From firing the stove with wood that heats the brew kettle to adding the hop aroma at the end. A light Zwickel or a dark Zwickel is brewed once a week, and you can drink it in the museum restaurants or in bottles to take away.
The tour through the lovingly designed open-air museum is like a journey through 700 years of Franconian everyday history. You walk past half-timbered houses, mills, country houses and barns, fields and fruit trees, streams and ponds.
Sometimes a flock of geese waddles across the path, sometimes an old tractor chugs past.
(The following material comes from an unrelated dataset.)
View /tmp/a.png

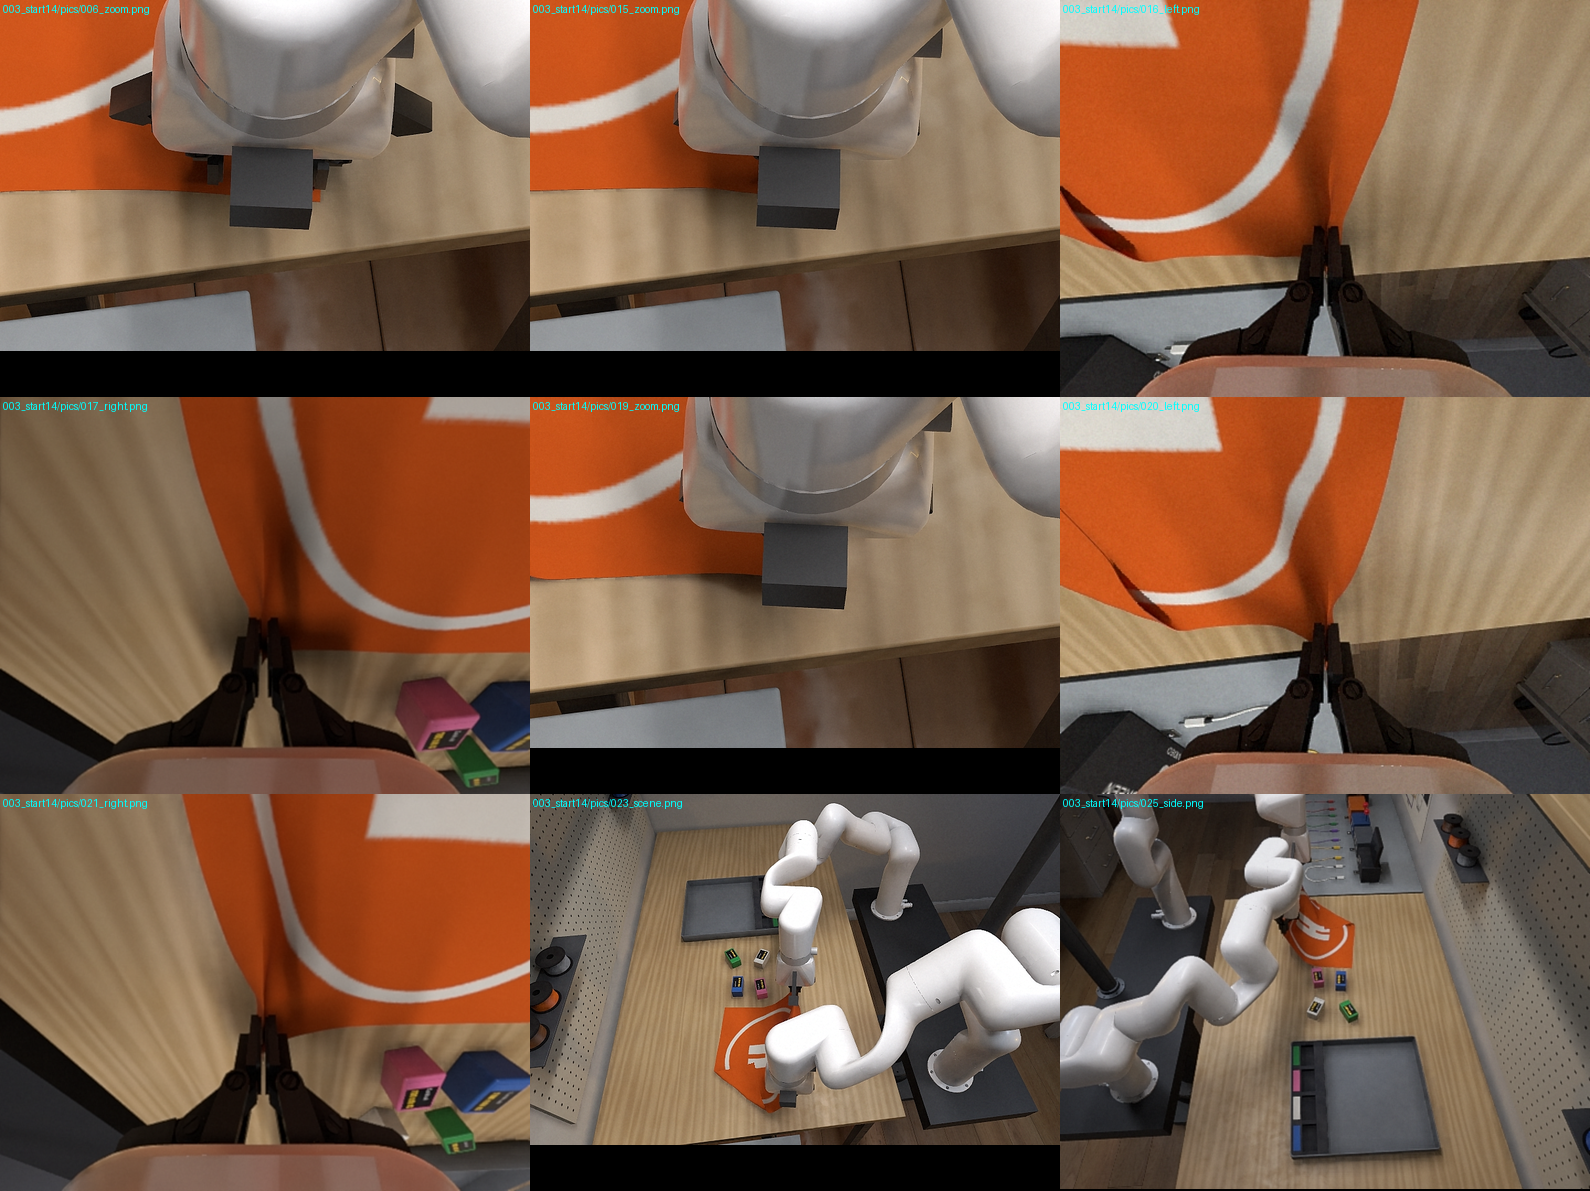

Old farms complete with dung heap plus rooster on top, cowshed, pigeon house and the Swabian-Hallic country pig “Martha”. Exhibitions as well as craft demonstrations, concerts and more round off the visit.
"Aischgründer carp is an EU-protected geographical indication"
Carp Sushi or Carp Burger?
The last word belongs to the reigning "Carp Queen" Svenja I. The young ruler comes from a family of pond keepers and has been in and out of ponds since she was a child. Her father owns eleven ponds and runs pond farming – like almost everyone in Aischgrund – as a sideline.
“Aischgründer carp is an EU-protected geographical indication, and pond farming has even been included in Germany's intangible cultural heritage,” the “Queen” proudly points out during an audience at the Demantsfürth pond. One reason for the award: feeding, pond maintenance and fishing are all done by hand in the traditional way.
Svenja I.'s favourite food is baked carp; she eats about four pieces a month on average. If you want to avoid the bones, she recommends fillets that have been cleaned of bones. There are plenty of great recipes for it nowadays – from smoked like ham to carp sausages, as carp sushi or cut into strips and deep-fried as carp crisp, in Calvadoss sauce or even as a carp burger. The best thing to do is simply come to Aischgrund yourself and bring a good appetite!